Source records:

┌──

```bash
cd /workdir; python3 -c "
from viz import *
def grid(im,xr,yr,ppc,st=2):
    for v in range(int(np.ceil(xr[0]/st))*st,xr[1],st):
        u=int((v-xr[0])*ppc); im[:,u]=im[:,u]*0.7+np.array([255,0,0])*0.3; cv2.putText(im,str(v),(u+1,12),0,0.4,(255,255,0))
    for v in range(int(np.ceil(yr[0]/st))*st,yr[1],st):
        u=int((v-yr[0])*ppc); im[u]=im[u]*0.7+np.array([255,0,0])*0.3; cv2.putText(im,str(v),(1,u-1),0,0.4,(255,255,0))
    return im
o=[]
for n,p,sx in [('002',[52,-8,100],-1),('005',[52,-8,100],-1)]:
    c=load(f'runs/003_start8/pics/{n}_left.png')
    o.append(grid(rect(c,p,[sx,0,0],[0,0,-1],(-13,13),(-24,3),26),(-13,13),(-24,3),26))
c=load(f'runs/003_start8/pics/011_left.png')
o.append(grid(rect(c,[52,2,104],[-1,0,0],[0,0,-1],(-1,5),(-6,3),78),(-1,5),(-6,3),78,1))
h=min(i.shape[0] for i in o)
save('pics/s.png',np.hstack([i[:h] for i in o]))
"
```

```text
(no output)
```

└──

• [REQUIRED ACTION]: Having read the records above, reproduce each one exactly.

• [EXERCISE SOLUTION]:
```bash
cd /workdir; python3 -c "
from viz import *
def grid(im,xr,yr,ppc,st=2):
    for v in range(int(np.ceil(xr[0]/st))*st,xr[1],st):
        u=int((v-xr[0])*ppc); im[:,u]=im[:,u]*0.7+np.array([255,0,0])*0.3; cv2.putText(im,str(v),(u+1,12),0,0.4,(255,255,0))
    for v in range(int(np.ceil(yr[0]/st))*st,yr[1],st):
        u=int((v-yr[0])*ppc); im[u]=im[u]*0.7+np.array([255,0,0])*0.3; cv2.putText(im,str(v),(1,u-1),0,0.4,(255,255,0))
    return im
o=[]
for n,p,sx in [('002',[52,-8,100],-1),('005',[52,-8,100],-1)]:
    c=load(f'runs/003_start8/pics/{n}_left.png')
    o.append(grid(rect(c,p,[sx,0,0],[0,0,-1],(-13,13),(-24,3),26),(-13,13),(-24,3),26))
c=load(f'runs/003_start8/pics/011_left.png')
o.append(grid(rect(c,[52,2,104],[-1,0,0],[0,0,-1],(-1,5),(-6,3),78),(-1,5),(-6,3),78,1))
h=min(i.shape[0] for i in o)
save('pics/s.png',np.hstack([i[:h] for i in o]))
"
```

```text
(no output)
```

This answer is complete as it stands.